Posted: Thursday, April 3rd, 2014

by Mason Kuhn

Engaging students in negotiation with their peers is considered a central motivation for recent national policy recommendations (National Research Council, 2011) and has been a focus of much scholarship in science education (e.g. Bergland and Reiser, 2009 & Hand, 2008). In the Next Generation Science Standards under the heading “Science and Engineering Practices,” the term “Engaging in Argument From Evidence” appears in almost every standard. However, most literature on negotiation focuses on theory, where little focuses on the topic of negotiation as related to science teaching and learning. The purpose of this paper is to present an approach to enhancing authentic student negotiation in a 4th grade classroom.  The theoretical framework used by the teacher in this paper is the Science Writing Heuristic (SWH). The SWH is a writing-to-learn approach (Keys et al,1999) that helps a science classroom community to embed science negotiation as a core component of their inquiry experience.

Setting the Stage for Success

Many times the terms “argument” and “negotiation” are used as synonyms, but when you examine them more closely they are quite different.
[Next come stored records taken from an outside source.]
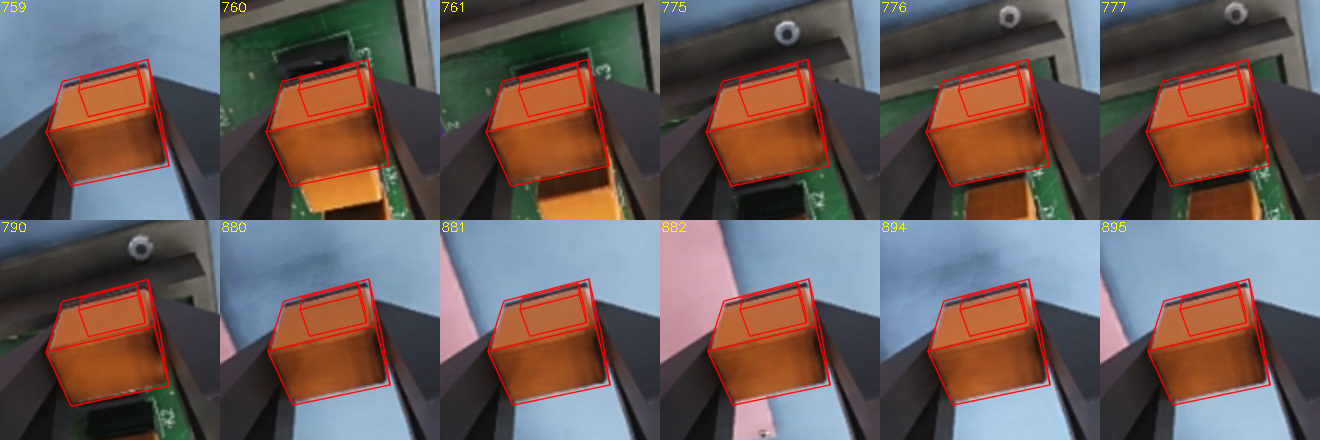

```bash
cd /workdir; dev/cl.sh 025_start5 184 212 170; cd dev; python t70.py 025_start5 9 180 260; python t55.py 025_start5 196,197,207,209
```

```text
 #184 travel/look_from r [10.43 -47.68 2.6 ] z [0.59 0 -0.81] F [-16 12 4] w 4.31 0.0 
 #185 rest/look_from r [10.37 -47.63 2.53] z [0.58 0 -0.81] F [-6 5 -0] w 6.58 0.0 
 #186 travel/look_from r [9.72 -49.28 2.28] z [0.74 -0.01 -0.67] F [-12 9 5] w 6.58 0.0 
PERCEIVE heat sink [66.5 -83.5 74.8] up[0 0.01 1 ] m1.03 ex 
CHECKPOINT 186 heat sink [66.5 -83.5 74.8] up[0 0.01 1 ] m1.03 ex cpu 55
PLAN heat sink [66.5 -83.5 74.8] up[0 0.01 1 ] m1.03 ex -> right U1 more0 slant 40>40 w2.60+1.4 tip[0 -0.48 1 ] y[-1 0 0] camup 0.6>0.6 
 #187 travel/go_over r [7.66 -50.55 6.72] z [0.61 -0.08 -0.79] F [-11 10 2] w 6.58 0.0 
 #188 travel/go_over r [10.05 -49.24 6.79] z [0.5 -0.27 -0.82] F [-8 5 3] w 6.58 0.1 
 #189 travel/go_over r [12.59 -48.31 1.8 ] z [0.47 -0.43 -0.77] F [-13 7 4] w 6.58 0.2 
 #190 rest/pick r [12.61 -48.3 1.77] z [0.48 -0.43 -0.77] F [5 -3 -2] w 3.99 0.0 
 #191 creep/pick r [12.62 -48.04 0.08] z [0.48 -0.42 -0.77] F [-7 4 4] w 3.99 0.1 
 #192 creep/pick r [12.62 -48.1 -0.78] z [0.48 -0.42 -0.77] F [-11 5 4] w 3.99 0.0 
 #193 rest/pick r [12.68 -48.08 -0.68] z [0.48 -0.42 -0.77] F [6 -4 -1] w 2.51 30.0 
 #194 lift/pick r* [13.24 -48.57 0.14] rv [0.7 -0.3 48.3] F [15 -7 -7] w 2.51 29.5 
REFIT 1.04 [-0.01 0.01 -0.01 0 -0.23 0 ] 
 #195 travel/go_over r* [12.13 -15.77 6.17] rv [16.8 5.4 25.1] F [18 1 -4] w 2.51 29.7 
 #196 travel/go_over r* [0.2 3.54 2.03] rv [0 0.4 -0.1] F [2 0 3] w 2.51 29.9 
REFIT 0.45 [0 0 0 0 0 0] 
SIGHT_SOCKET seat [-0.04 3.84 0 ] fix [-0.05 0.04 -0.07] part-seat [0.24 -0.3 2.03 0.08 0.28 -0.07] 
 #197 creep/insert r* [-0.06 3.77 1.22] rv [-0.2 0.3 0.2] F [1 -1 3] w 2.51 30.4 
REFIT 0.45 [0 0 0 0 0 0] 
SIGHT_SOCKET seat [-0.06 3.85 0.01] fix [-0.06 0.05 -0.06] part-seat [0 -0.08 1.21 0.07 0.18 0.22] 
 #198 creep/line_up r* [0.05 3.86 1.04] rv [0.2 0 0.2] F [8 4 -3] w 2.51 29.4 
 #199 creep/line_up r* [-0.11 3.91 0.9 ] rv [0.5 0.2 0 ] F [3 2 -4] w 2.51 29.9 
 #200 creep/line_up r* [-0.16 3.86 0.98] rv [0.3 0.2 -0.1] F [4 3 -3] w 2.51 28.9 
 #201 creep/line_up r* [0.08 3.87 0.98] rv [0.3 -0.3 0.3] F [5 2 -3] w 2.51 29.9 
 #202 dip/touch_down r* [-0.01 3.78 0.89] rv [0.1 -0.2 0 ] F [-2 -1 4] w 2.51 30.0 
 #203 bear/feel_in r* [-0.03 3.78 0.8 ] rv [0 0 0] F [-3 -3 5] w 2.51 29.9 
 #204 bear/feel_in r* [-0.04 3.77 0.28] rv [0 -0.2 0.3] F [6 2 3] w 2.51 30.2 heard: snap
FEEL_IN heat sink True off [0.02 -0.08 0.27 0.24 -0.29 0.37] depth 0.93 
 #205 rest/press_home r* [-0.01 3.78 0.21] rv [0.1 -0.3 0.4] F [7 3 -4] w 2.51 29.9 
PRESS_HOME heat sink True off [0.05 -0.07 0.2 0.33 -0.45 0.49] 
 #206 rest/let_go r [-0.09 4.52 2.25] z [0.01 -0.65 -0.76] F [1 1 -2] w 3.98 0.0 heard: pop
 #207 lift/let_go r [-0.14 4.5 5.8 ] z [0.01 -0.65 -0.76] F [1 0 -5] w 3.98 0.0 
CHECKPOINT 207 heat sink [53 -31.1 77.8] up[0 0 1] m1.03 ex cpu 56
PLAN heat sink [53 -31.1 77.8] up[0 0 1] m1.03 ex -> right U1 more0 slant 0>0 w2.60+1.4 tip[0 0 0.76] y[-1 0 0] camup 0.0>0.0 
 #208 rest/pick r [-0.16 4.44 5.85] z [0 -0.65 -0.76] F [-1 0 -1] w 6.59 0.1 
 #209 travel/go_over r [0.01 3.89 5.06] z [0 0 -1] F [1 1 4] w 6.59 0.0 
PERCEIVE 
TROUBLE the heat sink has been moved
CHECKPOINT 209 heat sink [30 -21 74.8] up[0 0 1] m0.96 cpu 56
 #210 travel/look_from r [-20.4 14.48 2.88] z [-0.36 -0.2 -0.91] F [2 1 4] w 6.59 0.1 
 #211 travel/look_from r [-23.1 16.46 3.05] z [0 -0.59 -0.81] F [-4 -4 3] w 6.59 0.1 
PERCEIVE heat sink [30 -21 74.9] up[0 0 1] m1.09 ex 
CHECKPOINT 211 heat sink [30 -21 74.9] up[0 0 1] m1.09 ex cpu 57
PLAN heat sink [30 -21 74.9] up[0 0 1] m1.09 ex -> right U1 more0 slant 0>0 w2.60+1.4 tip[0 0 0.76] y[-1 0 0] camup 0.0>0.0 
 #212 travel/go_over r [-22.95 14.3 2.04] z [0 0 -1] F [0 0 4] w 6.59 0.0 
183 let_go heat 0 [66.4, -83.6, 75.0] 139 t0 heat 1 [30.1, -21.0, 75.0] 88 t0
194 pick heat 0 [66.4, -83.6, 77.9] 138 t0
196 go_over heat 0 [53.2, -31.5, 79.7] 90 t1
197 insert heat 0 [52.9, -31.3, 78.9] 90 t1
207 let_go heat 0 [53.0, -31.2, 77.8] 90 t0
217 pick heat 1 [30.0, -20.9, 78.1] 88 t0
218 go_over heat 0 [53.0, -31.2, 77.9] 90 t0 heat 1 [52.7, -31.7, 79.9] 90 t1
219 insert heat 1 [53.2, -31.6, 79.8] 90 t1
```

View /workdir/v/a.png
The meaning of the word argument can be confusing to students, especially younger children, because many times it carries a negative implication (Schoering & Hand, 2013). In an argument the goal is to win and opposing views are dismissed in fear that the other person will gain ground and be the victor. Negotiation does not have these negative connotations; in a negotiation people work together to shape and improve ideas (Schoering & Hand, 2013). An argument can be thought of as a divisive activity where a negotiation can be thought of as a collaborative event. It is important to differentiate between scientific negotiation and typical arguing that goes on between people, which is seldom based on empirical evidence and usually involves opinions, beliefs and emotion. The purpose of a dispute is for one person’s point of view to prevail over another’s. In scientific negotiation, however, explanations are generated, verified, communicated, debated, and modified. So, a critical first step in creating a classroom climate contusive to negotiation is to ensure to your students that all initial thoughts are valid and welcome.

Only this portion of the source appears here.